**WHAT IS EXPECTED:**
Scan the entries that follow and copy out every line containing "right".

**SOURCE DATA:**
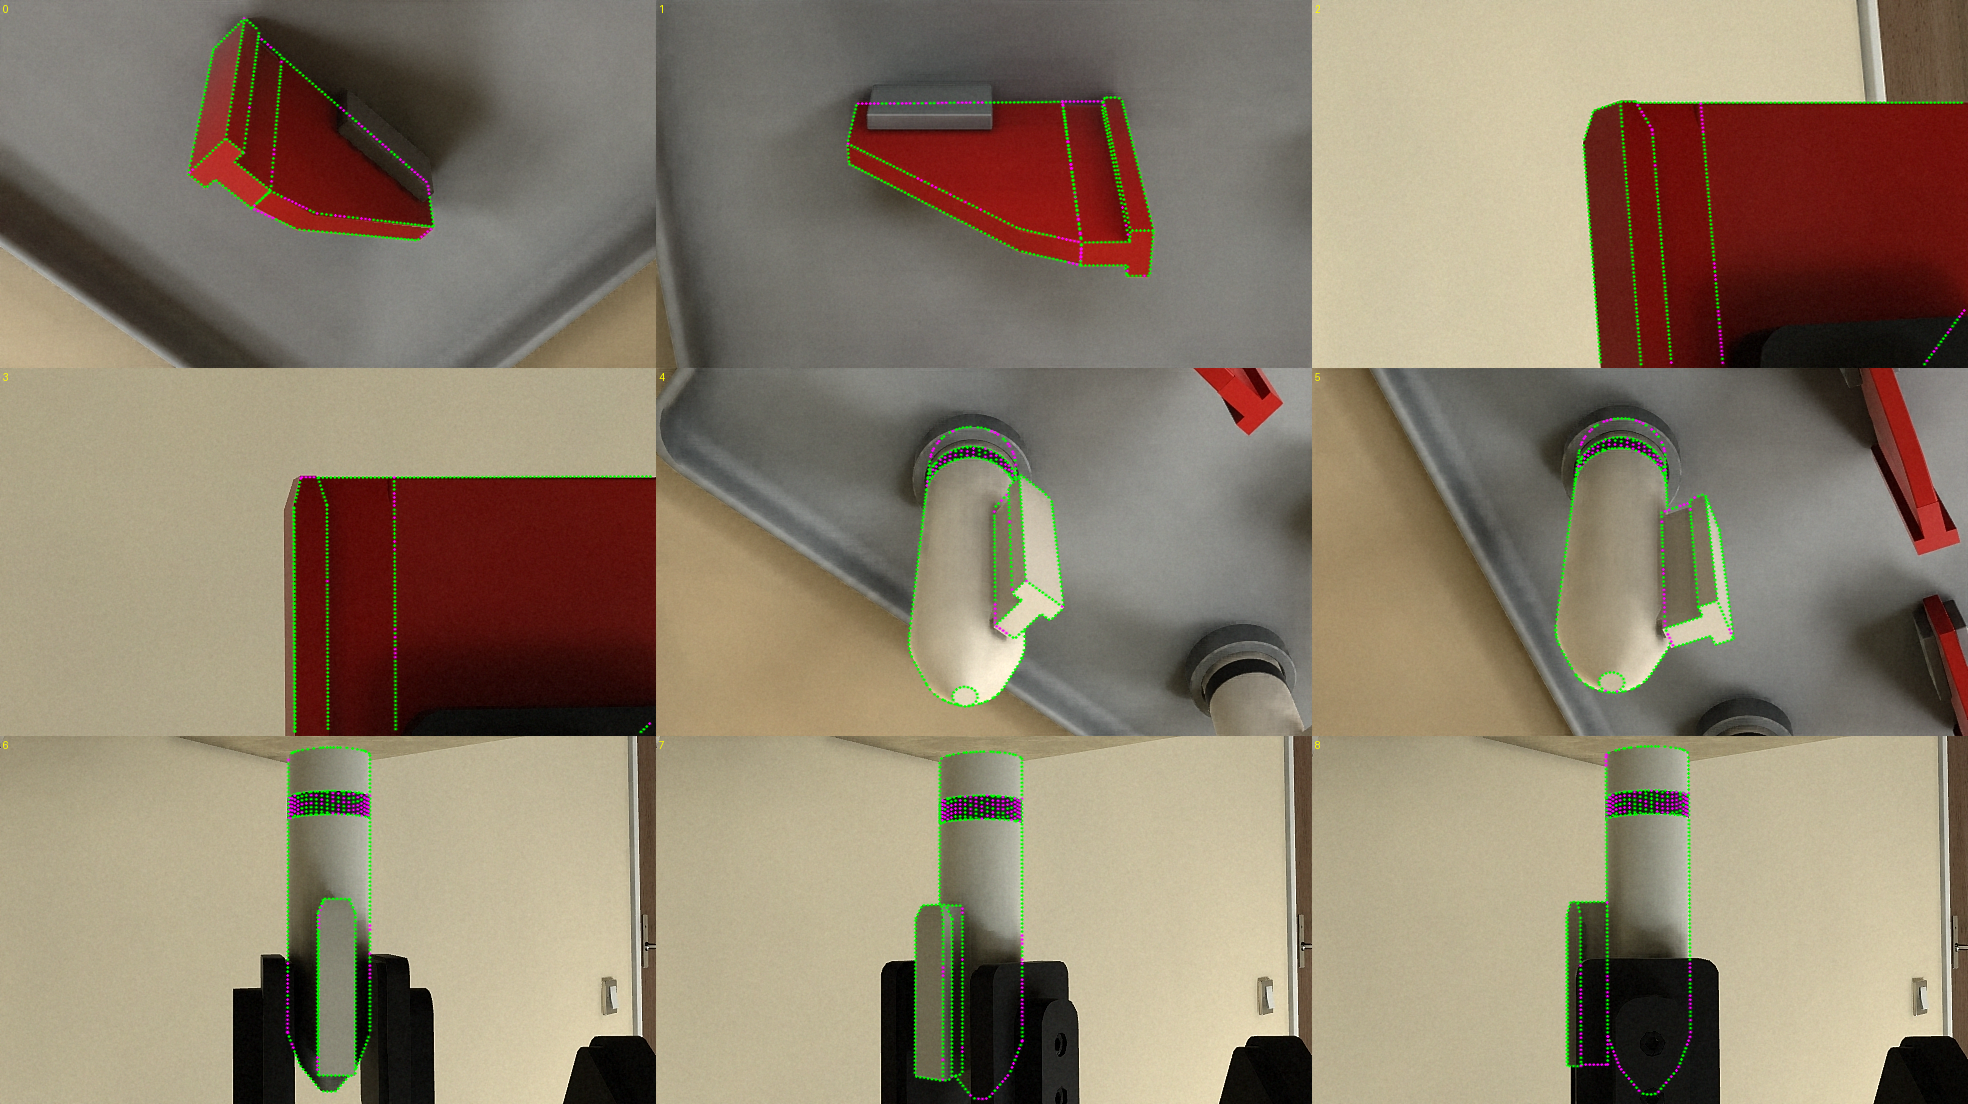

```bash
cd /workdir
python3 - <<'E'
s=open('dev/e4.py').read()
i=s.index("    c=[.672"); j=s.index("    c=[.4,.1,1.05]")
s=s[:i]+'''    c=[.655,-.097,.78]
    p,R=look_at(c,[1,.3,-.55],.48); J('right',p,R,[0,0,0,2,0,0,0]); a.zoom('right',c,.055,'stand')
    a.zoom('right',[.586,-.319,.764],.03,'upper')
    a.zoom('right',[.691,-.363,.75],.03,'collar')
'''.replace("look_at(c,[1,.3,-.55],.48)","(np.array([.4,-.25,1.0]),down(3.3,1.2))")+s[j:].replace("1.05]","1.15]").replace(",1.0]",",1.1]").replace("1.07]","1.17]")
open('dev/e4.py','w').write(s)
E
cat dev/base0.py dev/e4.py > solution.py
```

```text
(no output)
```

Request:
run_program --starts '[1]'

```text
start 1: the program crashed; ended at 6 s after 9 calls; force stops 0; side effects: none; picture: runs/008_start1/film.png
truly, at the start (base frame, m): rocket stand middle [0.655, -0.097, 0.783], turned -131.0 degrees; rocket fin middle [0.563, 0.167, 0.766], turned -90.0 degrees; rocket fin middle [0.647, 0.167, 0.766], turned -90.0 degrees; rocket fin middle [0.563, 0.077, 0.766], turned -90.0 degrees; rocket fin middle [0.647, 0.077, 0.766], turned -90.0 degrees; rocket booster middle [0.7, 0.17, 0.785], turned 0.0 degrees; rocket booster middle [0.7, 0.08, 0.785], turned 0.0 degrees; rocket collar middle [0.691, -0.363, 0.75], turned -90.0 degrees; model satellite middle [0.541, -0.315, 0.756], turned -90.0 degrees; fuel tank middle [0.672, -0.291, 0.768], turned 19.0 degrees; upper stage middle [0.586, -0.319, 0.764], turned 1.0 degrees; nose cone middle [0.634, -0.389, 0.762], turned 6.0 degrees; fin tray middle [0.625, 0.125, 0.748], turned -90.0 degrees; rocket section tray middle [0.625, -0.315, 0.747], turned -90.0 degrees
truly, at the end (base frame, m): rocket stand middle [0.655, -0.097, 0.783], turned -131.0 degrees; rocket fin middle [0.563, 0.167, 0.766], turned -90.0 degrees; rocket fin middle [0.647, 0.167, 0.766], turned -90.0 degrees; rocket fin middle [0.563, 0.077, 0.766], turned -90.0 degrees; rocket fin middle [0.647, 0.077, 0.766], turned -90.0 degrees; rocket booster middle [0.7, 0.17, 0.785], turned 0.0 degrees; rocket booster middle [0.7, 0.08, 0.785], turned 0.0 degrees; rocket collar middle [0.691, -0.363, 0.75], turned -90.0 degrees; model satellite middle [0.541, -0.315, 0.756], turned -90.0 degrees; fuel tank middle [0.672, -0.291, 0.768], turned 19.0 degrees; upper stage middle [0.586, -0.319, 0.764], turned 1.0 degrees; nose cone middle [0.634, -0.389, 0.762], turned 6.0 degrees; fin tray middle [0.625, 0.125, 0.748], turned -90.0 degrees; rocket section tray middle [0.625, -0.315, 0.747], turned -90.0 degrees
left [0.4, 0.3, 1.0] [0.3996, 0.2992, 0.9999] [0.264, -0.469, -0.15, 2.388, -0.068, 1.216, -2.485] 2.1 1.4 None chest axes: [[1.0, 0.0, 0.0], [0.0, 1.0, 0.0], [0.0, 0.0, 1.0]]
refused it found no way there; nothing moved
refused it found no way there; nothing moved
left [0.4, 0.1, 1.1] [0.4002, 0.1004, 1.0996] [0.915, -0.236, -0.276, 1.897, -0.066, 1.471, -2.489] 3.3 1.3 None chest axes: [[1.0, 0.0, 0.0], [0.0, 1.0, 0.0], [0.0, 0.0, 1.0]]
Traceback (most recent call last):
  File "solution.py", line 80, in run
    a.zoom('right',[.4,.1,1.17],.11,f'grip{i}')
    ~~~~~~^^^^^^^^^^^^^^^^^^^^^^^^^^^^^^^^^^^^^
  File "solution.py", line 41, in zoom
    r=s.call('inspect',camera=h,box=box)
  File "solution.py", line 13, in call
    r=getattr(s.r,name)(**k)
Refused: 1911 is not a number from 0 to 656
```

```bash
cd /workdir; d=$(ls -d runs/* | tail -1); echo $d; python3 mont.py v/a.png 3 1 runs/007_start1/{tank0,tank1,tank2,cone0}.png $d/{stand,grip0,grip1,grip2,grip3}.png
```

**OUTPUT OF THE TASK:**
    p,R=look_at(c,[1,.3,-.55],.48); J('right',p,R,[0,0,0,2,0,0,0]); a.zoom('right',c,.055,'stand')
    a.zoom('right',[.586,-.319,.764],.03,'upper')
    a.zoom('right',[.691,-.363,.75],.03,'collar')
    a.zoom('right',[.4,.1,1.17],.11,f'grip{i}')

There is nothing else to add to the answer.